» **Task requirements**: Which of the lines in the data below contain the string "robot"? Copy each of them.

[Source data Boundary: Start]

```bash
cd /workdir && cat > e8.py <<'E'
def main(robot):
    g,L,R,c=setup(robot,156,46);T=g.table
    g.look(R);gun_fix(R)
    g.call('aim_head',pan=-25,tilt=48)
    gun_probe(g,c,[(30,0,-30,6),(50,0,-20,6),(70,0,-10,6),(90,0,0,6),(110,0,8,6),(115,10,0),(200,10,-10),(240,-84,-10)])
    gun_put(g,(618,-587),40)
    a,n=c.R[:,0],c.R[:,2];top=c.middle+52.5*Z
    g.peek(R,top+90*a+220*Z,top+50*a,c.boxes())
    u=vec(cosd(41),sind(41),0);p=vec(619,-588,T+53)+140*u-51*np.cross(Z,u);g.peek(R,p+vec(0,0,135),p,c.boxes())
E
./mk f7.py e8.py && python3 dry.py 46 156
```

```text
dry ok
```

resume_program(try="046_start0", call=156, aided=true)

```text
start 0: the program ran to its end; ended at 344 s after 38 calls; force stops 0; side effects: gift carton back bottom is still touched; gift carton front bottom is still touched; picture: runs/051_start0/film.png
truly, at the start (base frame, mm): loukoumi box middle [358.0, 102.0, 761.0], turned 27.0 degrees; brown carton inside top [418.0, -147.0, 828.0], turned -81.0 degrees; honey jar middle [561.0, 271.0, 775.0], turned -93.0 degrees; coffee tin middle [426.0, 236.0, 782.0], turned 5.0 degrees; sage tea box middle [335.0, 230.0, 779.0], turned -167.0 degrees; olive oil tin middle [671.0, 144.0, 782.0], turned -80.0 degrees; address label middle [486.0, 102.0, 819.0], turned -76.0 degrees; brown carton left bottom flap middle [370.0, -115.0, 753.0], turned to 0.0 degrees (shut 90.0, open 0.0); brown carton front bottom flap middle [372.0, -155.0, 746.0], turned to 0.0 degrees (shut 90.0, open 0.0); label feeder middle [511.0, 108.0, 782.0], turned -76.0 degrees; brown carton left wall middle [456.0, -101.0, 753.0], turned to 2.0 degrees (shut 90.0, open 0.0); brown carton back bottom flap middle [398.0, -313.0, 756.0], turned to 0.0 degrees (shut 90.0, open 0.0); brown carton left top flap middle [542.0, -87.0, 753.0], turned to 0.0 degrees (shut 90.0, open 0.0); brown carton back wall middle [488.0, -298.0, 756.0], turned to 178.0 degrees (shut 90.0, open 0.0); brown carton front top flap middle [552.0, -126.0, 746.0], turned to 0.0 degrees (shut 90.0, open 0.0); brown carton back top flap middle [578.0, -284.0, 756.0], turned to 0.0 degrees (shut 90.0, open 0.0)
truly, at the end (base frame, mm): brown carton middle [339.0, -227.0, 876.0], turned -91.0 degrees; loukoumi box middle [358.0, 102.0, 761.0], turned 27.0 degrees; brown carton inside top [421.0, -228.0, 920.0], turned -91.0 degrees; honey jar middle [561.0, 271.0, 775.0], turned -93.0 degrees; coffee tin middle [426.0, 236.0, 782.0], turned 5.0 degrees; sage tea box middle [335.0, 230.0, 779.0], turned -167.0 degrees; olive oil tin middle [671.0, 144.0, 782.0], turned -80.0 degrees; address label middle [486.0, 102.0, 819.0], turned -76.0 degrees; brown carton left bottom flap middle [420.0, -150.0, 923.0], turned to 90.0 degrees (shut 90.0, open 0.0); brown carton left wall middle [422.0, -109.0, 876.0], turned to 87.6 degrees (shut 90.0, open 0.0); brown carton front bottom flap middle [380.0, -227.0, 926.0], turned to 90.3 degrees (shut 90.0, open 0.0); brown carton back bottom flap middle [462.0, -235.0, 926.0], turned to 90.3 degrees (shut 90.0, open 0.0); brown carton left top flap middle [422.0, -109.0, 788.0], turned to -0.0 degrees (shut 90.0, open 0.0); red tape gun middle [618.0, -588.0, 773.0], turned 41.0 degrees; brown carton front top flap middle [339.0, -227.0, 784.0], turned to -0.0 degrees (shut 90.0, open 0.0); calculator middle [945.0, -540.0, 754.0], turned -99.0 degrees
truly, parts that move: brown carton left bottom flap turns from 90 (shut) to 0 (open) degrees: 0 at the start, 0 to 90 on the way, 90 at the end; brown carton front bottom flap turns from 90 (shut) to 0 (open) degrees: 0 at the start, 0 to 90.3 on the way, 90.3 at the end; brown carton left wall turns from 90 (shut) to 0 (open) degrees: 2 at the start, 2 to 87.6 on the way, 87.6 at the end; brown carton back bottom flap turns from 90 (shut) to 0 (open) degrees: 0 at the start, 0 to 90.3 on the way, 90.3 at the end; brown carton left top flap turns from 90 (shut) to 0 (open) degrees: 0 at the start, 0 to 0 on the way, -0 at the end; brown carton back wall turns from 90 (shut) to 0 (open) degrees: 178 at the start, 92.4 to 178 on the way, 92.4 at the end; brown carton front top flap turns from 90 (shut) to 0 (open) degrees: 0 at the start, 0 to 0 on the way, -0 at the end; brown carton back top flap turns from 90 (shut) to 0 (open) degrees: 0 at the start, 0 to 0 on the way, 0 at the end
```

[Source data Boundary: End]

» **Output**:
def main(robot):
    g,L,R,c=setup(robot,156,46);T=g.table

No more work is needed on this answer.